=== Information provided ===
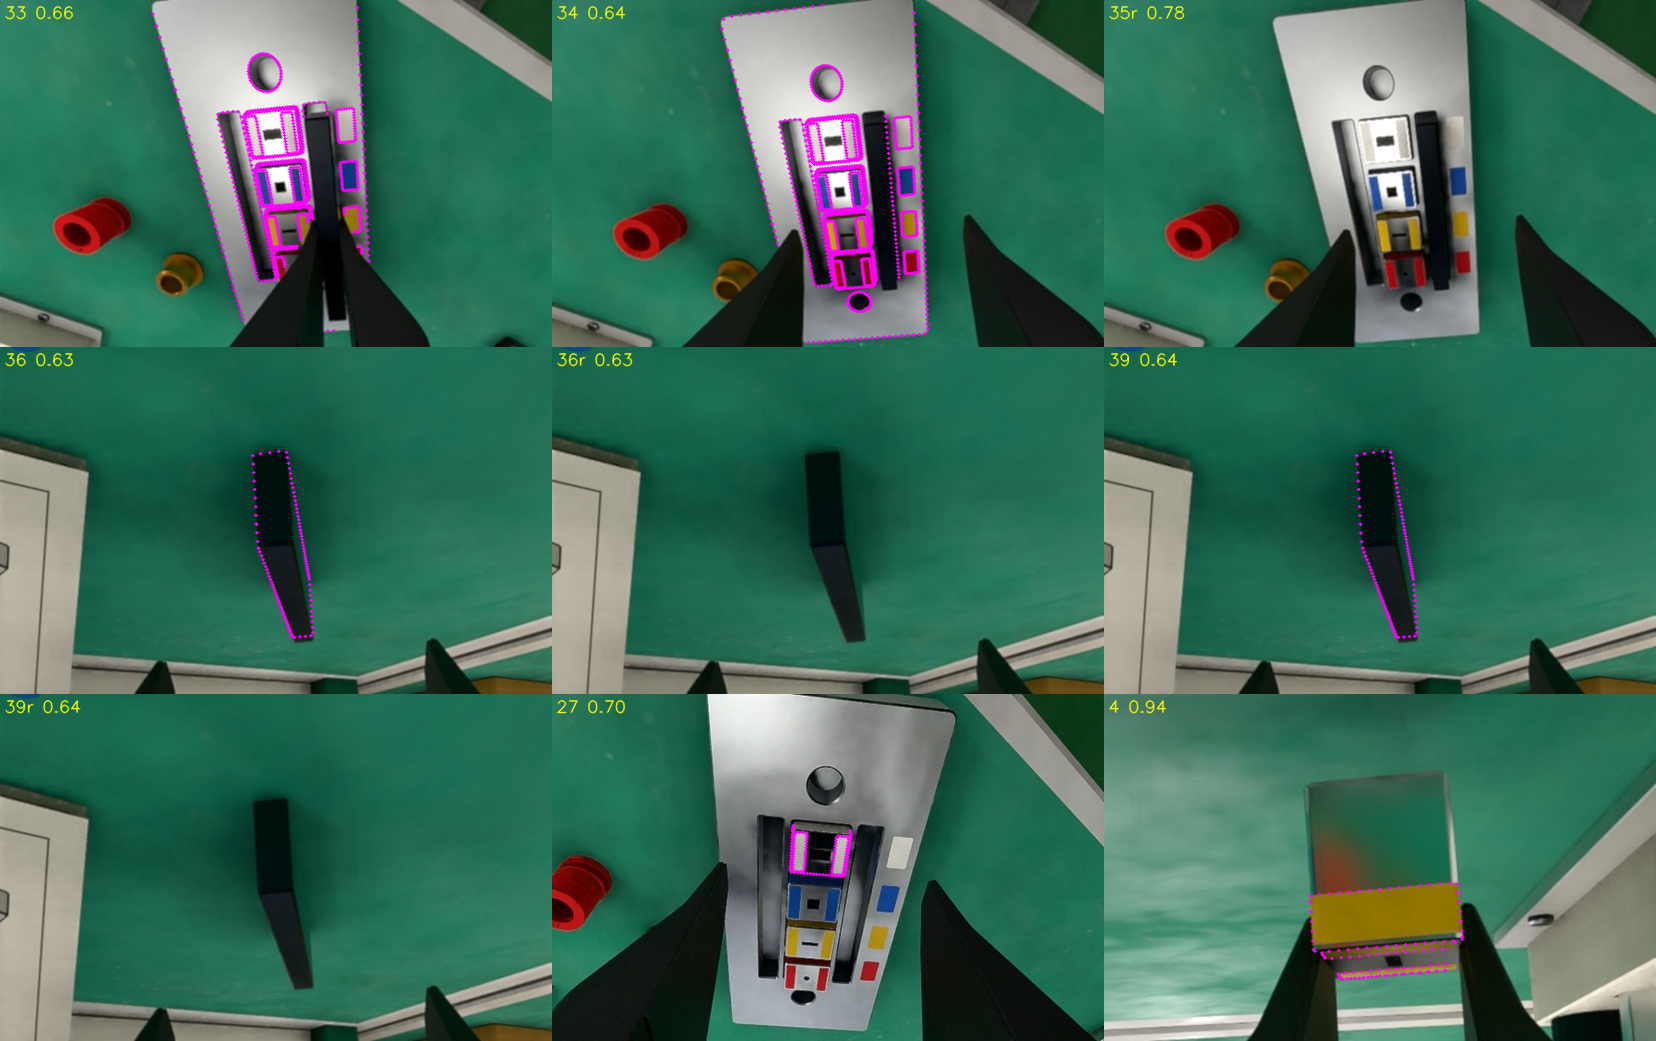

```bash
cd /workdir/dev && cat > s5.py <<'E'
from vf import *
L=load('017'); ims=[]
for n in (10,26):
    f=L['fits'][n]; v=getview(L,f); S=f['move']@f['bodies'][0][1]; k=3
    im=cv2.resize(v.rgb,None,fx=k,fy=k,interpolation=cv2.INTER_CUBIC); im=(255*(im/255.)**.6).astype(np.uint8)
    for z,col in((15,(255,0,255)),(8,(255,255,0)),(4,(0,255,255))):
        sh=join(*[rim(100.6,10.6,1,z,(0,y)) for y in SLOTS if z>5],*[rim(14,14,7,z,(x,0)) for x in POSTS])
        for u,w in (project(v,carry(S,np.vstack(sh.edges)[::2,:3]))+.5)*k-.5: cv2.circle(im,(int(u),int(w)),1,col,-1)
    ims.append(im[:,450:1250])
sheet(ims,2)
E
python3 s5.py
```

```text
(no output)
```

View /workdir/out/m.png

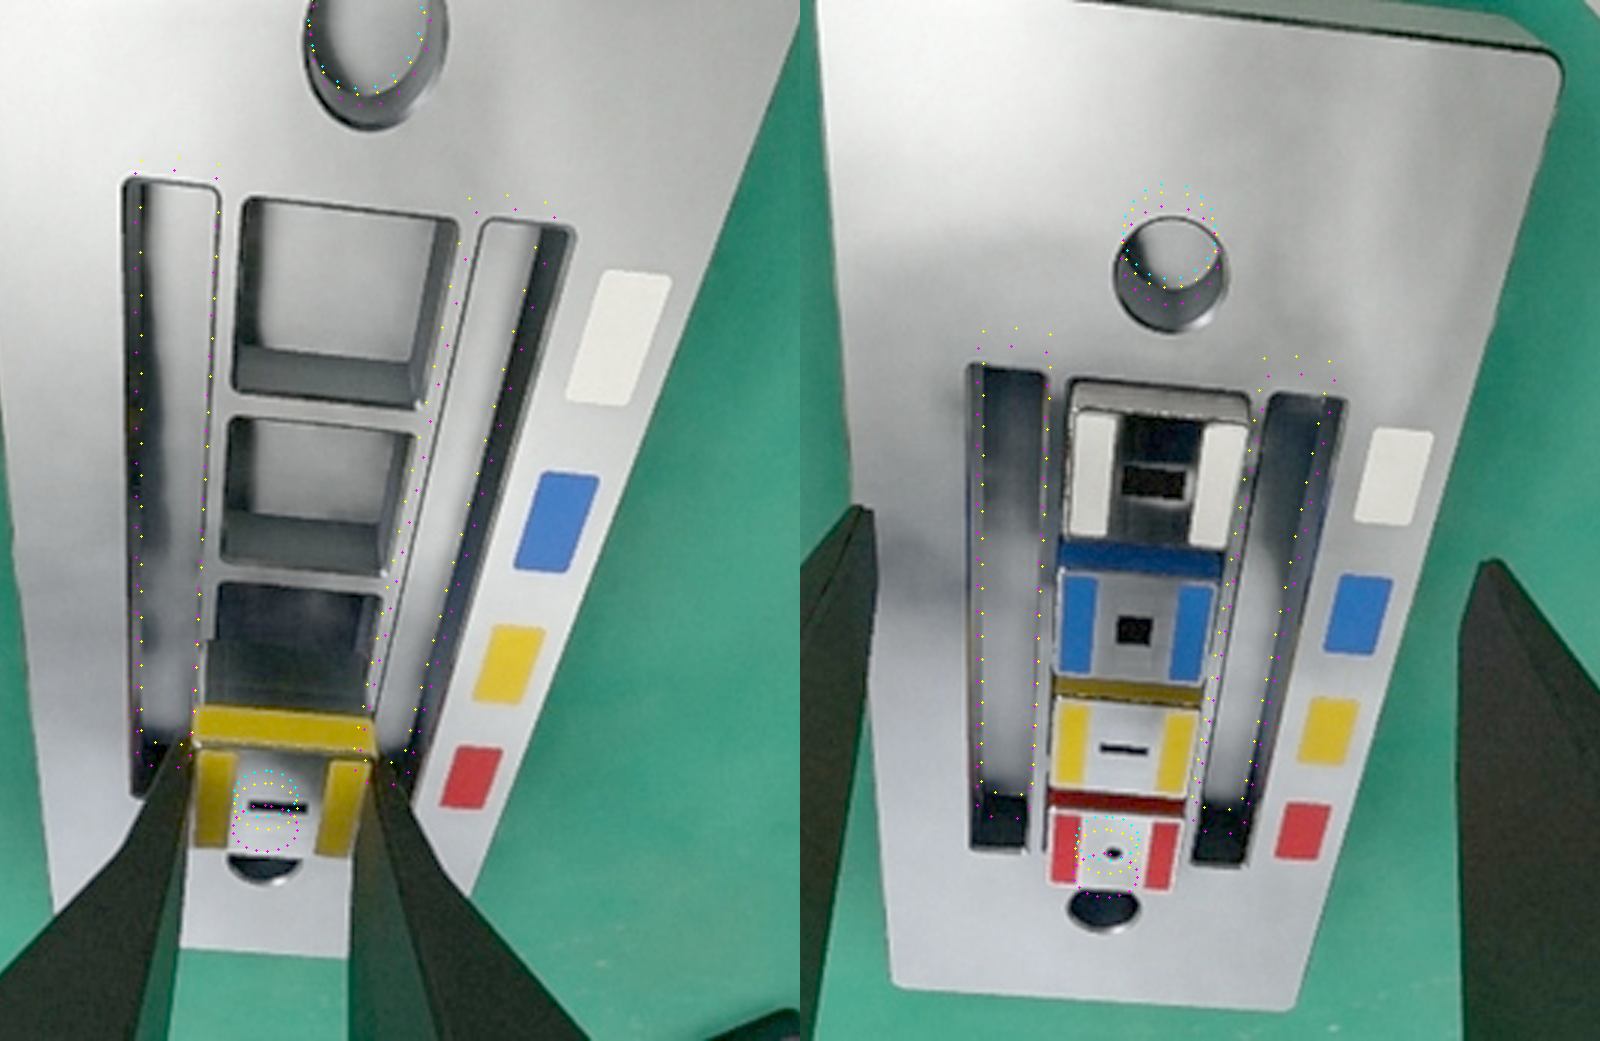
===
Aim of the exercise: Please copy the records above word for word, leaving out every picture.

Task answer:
```bash
cd /workdir/dev && cat > s5.py <<'E'
from vf import *
L=load('017'); ims=[]
for n in (10,26):
    f=L['fits'][n]; v=getview(L,f); S=f['move']@f['bodies'][0][1]; k=3
    im=cv2.resize(v.rgb,None,fx=k,fy=k,interpolation=cv2.INTER_CUBIC); im=(255*(im/255.)**.6).astype(np.uint8)
    for z,col in((15,(255,0,255)),(8,(255,255,0)),(4,(0,255,255))):
        sh=join(*[rim(100.6,10.6,1,z,(0,y)) for y in SLOTS if z>5],*[rim(14,14,7,z,(x,0)) for x in POSTS])
        for u,w in (project(v,carry(S,np.vstack(sh.edges)[::2,:3]))+.5)*k-.5: cv2.circle(im,(int(u),int(w)),1,col,-1)
    ims.append(im[:,450:1250])
sheet(ims,2)
E
python3 s5.py
```

```text
(no output)
```

View /workdir/out/m.png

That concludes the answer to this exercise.